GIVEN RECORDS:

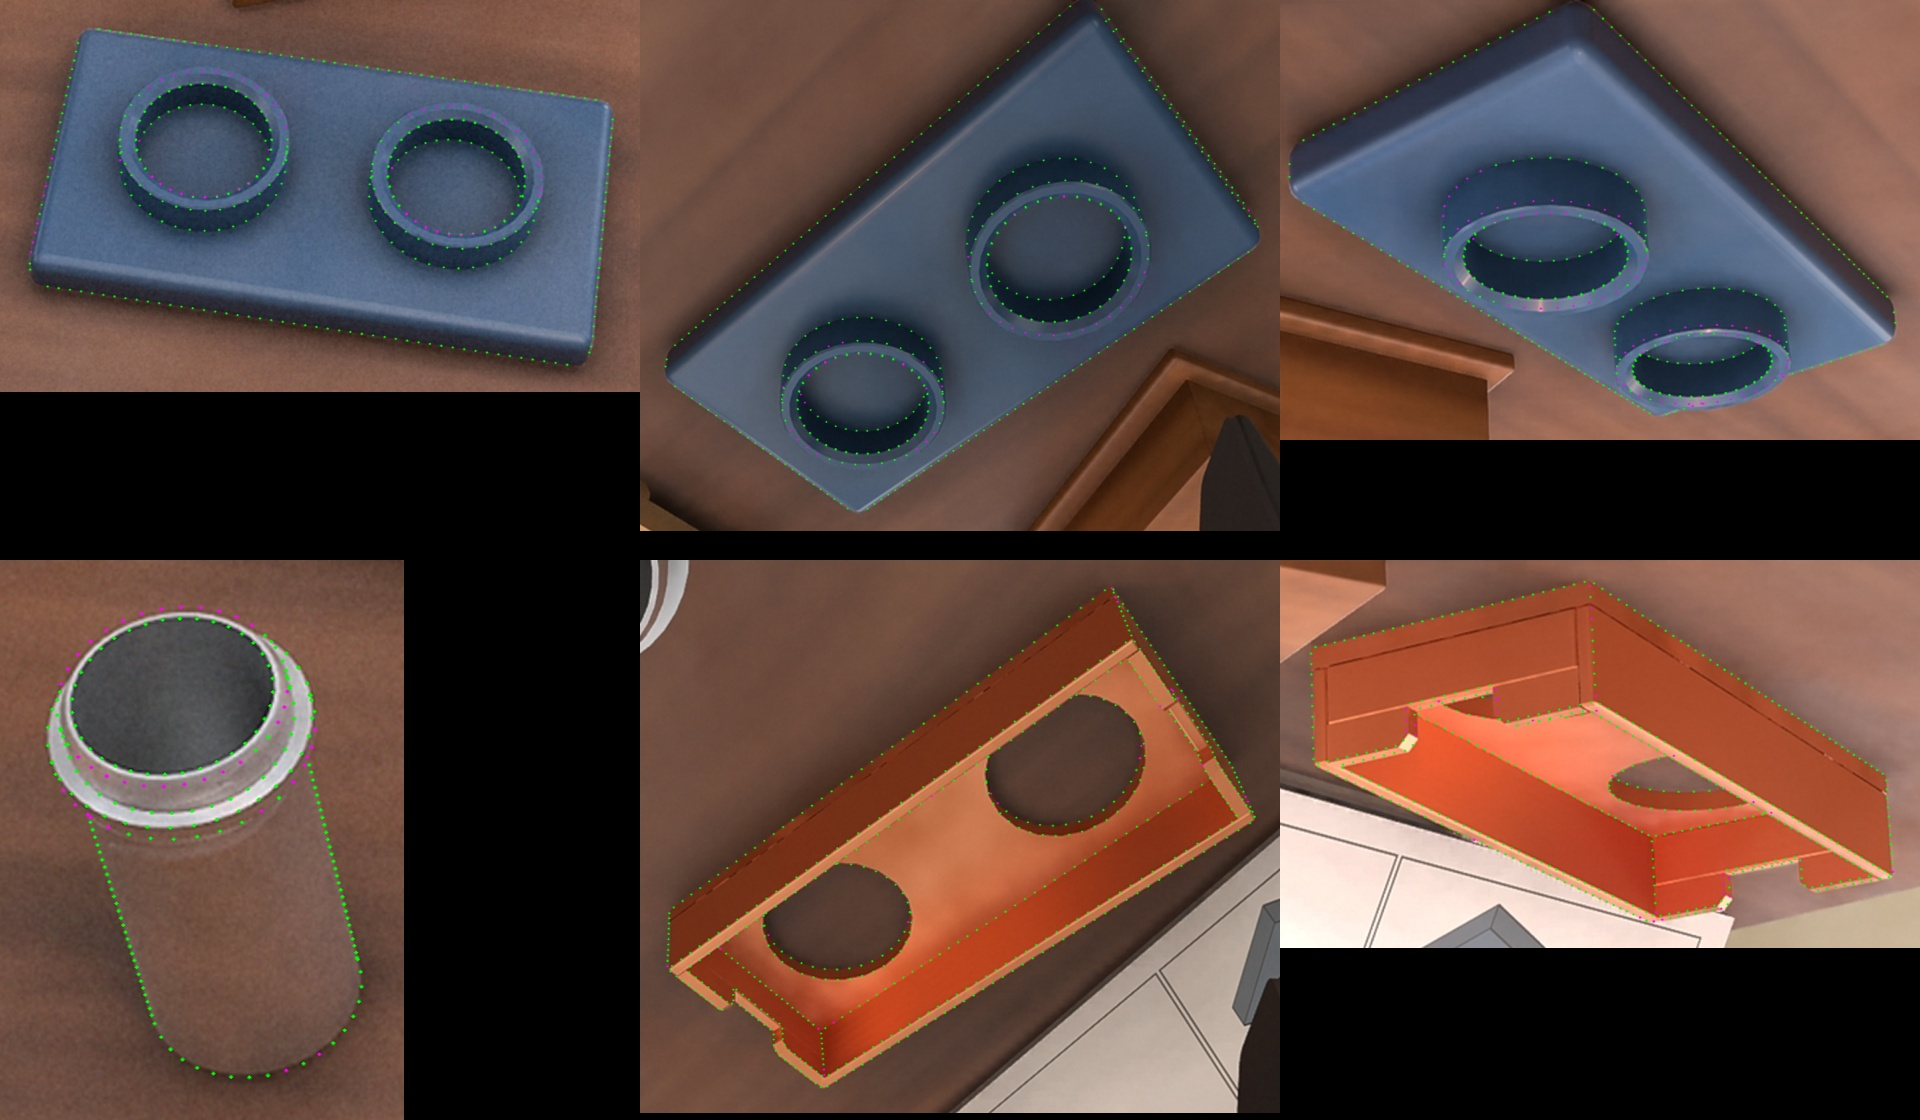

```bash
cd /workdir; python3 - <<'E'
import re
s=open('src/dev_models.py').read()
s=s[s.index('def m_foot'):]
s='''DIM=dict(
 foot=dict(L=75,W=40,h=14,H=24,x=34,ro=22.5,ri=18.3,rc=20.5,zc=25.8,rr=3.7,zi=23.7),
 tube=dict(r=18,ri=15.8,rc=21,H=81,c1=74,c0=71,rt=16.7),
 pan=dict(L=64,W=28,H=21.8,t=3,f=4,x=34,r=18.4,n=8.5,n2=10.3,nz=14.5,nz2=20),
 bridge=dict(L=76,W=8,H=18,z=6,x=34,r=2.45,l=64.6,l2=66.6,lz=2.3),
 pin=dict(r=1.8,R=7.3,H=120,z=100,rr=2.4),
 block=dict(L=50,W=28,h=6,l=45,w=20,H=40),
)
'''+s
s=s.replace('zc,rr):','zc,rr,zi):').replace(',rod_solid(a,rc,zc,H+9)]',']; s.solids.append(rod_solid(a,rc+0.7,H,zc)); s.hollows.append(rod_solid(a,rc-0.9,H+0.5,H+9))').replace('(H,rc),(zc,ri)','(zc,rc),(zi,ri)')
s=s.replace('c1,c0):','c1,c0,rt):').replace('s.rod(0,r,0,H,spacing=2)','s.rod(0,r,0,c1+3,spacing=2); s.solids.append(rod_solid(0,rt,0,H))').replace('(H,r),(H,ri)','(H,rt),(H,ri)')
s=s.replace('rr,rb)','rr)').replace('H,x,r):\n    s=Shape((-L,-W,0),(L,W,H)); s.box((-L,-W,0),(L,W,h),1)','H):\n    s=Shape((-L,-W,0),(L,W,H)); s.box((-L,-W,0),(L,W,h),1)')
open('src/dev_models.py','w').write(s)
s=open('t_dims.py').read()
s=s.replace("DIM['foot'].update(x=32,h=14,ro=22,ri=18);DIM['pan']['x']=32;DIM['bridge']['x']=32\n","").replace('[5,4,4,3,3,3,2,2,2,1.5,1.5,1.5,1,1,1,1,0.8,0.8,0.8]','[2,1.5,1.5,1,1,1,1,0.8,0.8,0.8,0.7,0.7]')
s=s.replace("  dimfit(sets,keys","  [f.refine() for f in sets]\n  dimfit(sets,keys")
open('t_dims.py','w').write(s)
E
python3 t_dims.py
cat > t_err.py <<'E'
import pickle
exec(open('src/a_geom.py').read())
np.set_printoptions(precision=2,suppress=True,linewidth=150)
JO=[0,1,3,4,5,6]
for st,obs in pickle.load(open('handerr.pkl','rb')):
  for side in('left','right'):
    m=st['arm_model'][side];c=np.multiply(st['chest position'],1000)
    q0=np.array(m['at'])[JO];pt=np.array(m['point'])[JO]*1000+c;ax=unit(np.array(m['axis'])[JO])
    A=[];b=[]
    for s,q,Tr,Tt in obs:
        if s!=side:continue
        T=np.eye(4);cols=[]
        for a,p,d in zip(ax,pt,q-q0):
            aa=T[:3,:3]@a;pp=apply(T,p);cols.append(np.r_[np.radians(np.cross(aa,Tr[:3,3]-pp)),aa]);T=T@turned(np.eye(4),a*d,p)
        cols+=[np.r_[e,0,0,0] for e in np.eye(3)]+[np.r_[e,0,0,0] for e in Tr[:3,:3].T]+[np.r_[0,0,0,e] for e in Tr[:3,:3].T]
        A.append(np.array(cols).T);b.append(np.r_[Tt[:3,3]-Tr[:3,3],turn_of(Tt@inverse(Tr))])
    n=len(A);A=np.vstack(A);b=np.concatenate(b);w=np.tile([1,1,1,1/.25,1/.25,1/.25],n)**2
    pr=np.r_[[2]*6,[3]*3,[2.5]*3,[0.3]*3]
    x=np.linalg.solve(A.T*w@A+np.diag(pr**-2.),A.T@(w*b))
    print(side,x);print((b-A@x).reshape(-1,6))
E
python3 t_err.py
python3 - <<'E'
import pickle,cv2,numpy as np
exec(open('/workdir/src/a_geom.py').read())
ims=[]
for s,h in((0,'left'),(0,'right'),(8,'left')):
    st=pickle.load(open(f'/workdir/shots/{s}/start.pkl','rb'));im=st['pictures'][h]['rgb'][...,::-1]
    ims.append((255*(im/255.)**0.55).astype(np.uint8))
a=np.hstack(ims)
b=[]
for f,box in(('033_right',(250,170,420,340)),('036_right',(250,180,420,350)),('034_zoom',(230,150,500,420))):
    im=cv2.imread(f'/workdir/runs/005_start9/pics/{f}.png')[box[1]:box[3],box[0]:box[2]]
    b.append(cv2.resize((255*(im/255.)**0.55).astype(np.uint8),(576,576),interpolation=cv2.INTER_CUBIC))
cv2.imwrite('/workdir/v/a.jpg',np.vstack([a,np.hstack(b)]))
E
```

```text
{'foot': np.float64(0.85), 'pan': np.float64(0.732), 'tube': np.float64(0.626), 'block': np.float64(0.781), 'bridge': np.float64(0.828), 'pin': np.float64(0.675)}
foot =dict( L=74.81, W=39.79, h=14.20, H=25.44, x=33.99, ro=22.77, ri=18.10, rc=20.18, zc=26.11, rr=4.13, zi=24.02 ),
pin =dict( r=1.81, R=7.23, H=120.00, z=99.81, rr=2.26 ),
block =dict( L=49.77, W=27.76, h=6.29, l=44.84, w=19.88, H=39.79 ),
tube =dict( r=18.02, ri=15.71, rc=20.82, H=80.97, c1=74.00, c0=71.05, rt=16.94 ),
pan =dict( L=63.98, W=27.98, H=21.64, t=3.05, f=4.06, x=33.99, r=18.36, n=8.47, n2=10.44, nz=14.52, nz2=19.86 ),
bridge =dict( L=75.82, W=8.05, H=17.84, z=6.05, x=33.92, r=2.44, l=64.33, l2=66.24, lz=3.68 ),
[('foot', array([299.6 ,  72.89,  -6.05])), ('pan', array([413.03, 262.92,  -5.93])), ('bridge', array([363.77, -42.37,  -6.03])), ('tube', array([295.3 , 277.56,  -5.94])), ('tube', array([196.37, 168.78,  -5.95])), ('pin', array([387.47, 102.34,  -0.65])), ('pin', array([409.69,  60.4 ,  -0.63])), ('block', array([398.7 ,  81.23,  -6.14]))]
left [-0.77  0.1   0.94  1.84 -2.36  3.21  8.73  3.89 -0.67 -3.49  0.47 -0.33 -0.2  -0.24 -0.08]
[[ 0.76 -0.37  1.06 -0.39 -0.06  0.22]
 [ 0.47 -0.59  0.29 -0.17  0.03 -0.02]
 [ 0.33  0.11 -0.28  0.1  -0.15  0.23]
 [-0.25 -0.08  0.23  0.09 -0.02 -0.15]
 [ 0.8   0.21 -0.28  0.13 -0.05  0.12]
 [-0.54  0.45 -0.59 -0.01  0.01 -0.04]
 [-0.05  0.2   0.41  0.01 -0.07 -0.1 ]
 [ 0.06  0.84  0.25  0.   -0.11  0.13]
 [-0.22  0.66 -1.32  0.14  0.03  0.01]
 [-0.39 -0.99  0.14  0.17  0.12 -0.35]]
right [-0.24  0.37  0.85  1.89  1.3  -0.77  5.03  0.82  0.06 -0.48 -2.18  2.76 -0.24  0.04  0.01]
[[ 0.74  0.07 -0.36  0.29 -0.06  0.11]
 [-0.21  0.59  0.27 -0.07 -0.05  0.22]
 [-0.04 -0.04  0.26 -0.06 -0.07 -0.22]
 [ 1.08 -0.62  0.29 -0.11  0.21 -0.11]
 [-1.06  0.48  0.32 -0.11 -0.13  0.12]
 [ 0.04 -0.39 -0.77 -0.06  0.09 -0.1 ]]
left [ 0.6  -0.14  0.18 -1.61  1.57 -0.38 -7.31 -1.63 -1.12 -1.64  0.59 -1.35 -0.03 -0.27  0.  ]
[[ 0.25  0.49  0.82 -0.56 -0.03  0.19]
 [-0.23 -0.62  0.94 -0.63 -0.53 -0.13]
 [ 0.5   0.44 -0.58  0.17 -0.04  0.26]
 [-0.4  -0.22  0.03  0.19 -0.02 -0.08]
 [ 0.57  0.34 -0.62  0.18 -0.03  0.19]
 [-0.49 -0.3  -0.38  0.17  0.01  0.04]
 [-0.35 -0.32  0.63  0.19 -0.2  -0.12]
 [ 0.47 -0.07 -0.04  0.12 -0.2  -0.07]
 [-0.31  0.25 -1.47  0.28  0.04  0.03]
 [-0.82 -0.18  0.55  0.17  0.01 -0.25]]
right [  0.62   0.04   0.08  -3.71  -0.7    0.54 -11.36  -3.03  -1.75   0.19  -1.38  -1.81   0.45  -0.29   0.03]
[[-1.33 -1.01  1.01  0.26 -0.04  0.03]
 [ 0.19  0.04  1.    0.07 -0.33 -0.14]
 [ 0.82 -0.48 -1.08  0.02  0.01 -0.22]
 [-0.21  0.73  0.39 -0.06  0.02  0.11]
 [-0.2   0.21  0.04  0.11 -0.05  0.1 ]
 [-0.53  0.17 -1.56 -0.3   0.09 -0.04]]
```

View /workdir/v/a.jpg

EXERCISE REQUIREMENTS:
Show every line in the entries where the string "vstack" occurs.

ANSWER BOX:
    n=len(A);A=np.vstack(A);b=np.concatenate(b);w=np.tile([1,1,1,1/.25,1/.25,1/.25],n)**2
cv2.imwrite('/workdir/v/a.jpg',np.vstack([a,np.hstack(b)]))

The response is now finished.